Мотор слабый, Нил Данилыч хорошо это знает, но другого пока нет.
— Свиней не увезли в город? — обратился он к Кате.
— Кажется, только что проехали.
— Вы бы, Нил Данилыч, приказали водителю привезти мотор, — напомнила Аленка.
Нил Данилыч вышел со двора. У берега Оки, в том месте, где летом ходил паром, стояла машина. Слышно было повизгивание и хрюканье свиней. Последние центнеры плана за год…
— Эге-гей! — крикнул Нил Данилыч.
Из кабины высунулся Лешка Седов.
«Вон, оказывается, в реку-то кто лезет. Везде побывал, к черту на рога только не удосужился».
Дорога на тот берег была еще не проложена — лед совсем молодой, но водитель, видно, все-таки хотел попытаться ехать в город кратчайшим путем — через Оку.
Нил Данилыч по следу, промятому в снегу автомашиной, спустился к припаю льда.
— Ты, парень, с ума спятил, не видишь — река еще не стала как следует! А несешься.
— Я пробую…
— Пробую! А если машину угробишь?
— Нил Данилыч, счетовод сказал: «План завершаем, соображай, мол, с ветерком надо».
— Знаю.
— И еще сказал он: «Боюсь, говорит, как бы эти свиньи не подложили нам свинью».
— Это еще что за намек?
— А вот и намек: соседи тоже повезли сдавать мясо, поехали кружным путем, через мост, боятся здесь по льду переезжать. Ну, а я хочу обогнать «Рассвет» — первым сдать.
— Не говори, Лешка, гоп, пока не перепрыгнешь!
— Чего там «не говори», как газану сейчас — лед не прогнется. Вон он, след, кто-то на санях уже проехал.
— Вот чертяка!.. Так ведь то на санях, — вздохнул с досады председатель.
Видно, он пожалел о том, что тракториста пришлось посадить на машину да еще послать в такой ответственный рейс, а может, что-либо другое думал — кто знает, одно было ясно Лешке: председатель колеблется, возможно, даже и побаивается.
— Смотрите, Нил Данилыч, — парень выскочил из кабины, сошел на лед, притопнул разок, другой, смеется: — Меня выдерживает, а машину и подавно!

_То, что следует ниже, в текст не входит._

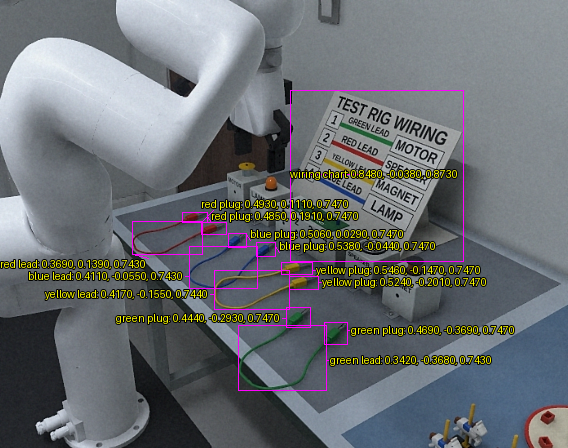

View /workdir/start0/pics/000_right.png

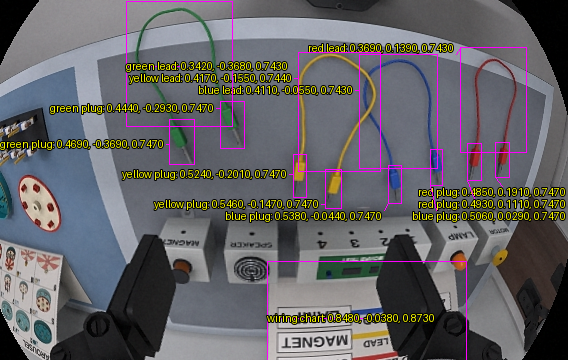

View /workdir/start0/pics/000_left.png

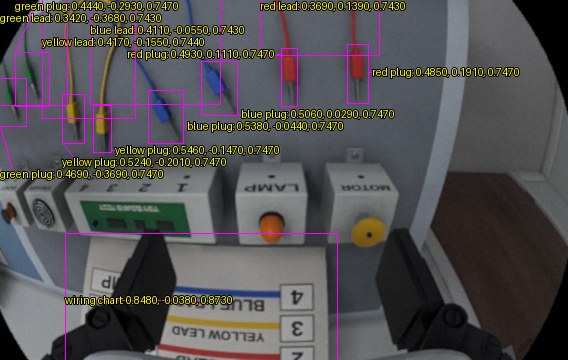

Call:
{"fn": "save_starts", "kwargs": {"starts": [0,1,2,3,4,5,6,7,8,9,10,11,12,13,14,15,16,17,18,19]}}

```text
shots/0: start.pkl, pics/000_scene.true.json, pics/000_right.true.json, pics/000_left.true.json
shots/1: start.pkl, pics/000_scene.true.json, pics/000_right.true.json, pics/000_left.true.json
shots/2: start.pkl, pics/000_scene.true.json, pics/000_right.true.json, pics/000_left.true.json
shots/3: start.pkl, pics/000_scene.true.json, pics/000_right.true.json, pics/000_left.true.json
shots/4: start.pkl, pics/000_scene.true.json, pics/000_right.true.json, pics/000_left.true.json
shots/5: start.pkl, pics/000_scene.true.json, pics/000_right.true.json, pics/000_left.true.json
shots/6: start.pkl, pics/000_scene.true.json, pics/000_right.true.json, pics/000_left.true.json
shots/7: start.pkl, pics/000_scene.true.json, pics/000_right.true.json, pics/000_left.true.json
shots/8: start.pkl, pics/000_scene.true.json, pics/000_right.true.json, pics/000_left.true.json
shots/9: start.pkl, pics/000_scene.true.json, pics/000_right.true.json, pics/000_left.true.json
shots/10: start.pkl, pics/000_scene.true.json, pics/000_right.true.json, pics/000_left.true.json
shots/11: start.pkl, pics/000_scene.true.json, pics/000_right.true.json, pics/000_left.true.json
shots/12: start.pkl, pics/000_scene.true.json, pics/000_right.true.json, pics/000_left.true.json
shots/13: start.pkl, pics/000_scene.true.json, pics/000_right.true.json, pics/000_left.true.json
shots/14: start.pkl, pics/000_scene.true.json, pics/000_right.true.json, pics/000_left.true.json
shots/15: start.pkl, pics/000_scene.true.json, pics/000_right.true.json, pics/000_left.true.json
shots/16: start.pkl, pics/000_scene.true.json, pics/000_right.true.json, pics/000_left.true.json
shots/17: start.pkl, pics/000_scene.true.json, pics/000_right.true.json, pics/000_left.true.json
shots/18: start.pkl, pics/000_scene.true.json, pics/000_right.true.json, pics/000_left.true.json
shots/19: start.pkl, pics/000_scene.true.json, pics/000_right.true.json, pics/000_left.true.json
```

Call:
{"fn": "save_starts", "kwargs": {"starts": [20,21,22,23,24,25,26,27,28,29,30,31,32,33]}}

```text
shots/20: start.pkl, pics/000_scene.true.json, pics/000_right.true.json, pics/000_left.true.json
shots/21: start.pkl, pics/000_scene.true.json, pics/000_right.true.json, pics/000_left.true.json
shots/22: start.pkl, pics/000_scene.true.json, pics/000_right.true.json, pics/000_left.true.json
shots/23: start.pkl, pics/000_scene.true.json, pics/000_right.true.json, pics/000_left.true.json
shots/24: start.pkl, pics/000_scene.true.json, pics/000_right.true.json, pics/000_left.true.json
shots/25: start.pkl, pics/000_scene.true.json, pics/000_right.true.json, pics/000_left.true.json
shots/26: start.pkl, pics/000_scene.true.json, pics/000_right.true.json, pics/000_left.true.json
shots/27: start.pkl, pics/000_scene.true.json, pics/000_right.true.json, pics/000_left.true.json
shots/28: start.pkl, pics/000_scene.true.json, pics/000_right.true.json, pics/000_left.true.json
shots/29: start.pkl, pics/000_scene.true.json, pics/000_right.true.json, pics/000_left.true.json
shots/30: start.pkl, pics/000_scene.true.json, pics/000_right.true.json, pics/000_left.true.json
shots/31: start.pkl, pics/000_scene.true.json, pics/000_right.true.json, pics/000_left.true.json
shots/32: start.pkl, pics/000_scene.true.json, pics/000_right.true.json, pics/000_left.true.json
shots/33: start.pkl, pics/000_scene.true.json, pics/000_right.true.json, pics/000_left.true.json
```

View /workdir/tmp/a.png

Лешку обступили только что подъехавшие водители из Мещеры: каждому не хотелось давать крюку сорок пять километров, а по льду ехать не рисковали…
— Эх, была не была, разойдись, братки. Встречайте на том берегу с музыкой! — шутил Лешка, выводя машину к береговому припаю.
Вот машина пошла на ощупь по льду, водители настороженно впились глазами в скаты Лешкиного «газика», смотрели, затаив дыхание, а через каких-нибудь полминуты ахнули: непрочный лед затрещал под тяжестью машины, прогнулся, но Лешка успел включить скорость и понесся дальше.
У Нила Данилыча от напряжения заходили желваки — будто не Лешка сидел за рулем, а он сам… «Левей, левей бери, дьявол! — выругался про себя председатель. — В полынью угодишь, отпетая голова, в полынью!»
Лешка не свернул и не остановился. За машиной винтом закрутилась поземка.
— Молодец, ай да леший, ай да неугомон! Пошел, пошел! — уже не осуждая, а, скорей, гордясь Лешкой, замахал шапкой Нил Данилыч.
— Ишь ты, дьявол, утер нос, ухитрился, проскочил, лиходей.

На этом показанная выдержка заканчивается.